Заходящее солнце придало дополнительную прелесть спектаклю. Небо было безоблачно, а в воздухе ни ветерка. Лишь дальний грохот грома напоминал гостям на свадьбе о том, что грозовые тучи насильственно удерживаются от наступления на небо над городом. Сидя справа от Верран, Фал-Грижни следил за представлением с невозмутимым видом. Сидящий слева от Верран герцог также проявлял меньше интереса к спектаклю, чем следовало ожидать от автора пьесы. Глаза его высочества смотрели исключительно на надушенный носовой платок. Зрачки герцога были расширены, дышал он судорожно и с хрипами. Верран с удивлением посматривала на него.
Наконец герцог почувствовал на себе ее взгляд и, в свою очередь, посмотрел на нее.

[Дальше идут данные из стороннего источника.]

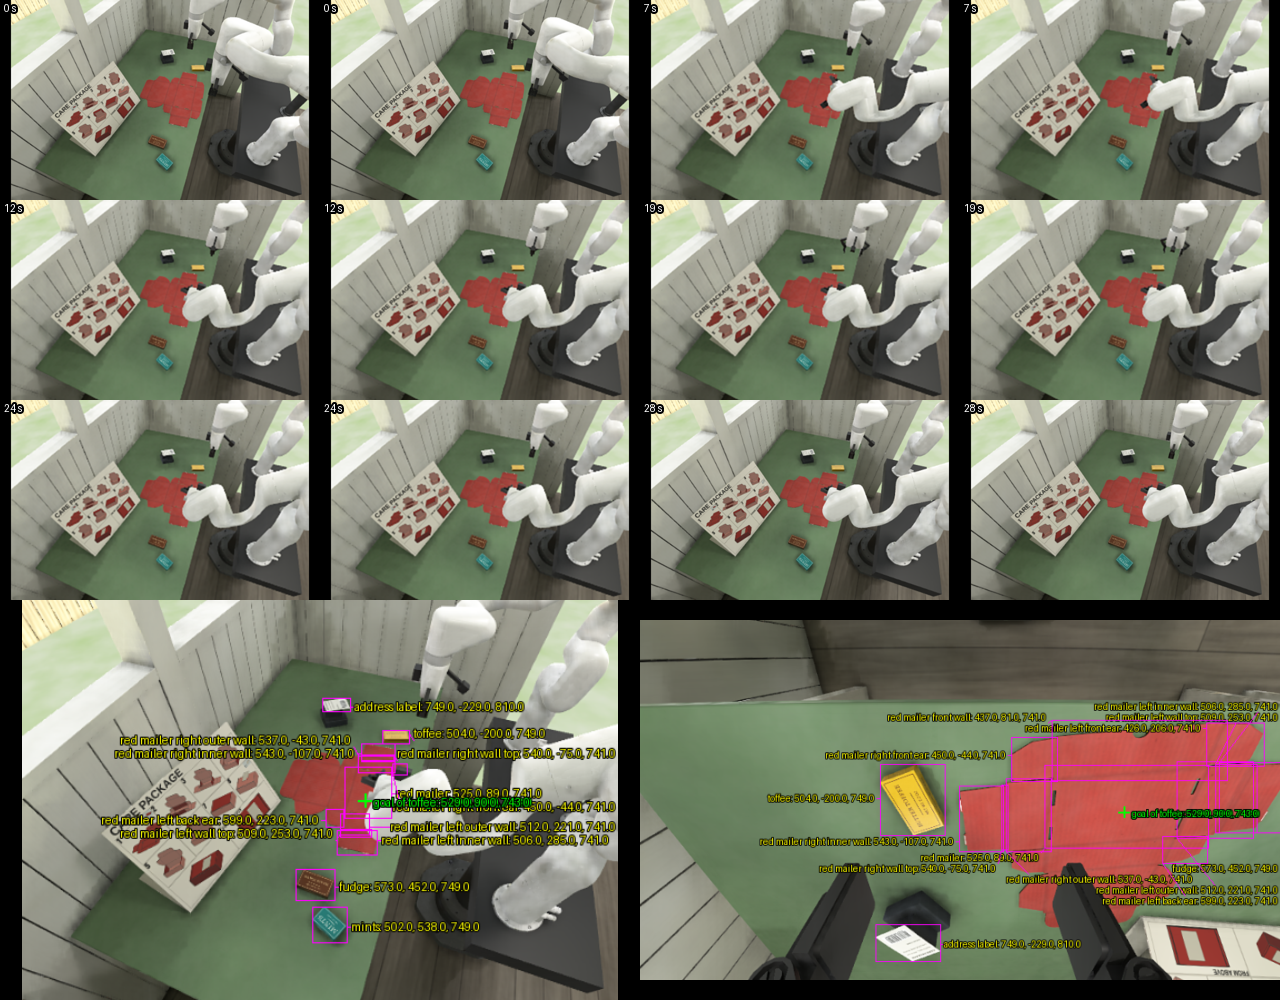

— Эх, моя дорогая, — уныло заметил он. — Вижу, что вам не по вкусу моя пьеса. Но в ней содержится урок, который каждой невесте следует принять близко к сердцу!
— Весьма поучительный урок даже для той, которая не нуждается в подобных поучениях. Поучительный хотя бы из-за его авторства, которое само по себе является символом добродетели.
Ответ Верран свидетельствовал лишь об отменном аристократическом воспитании, однако герцогу он явно пришелся по душе.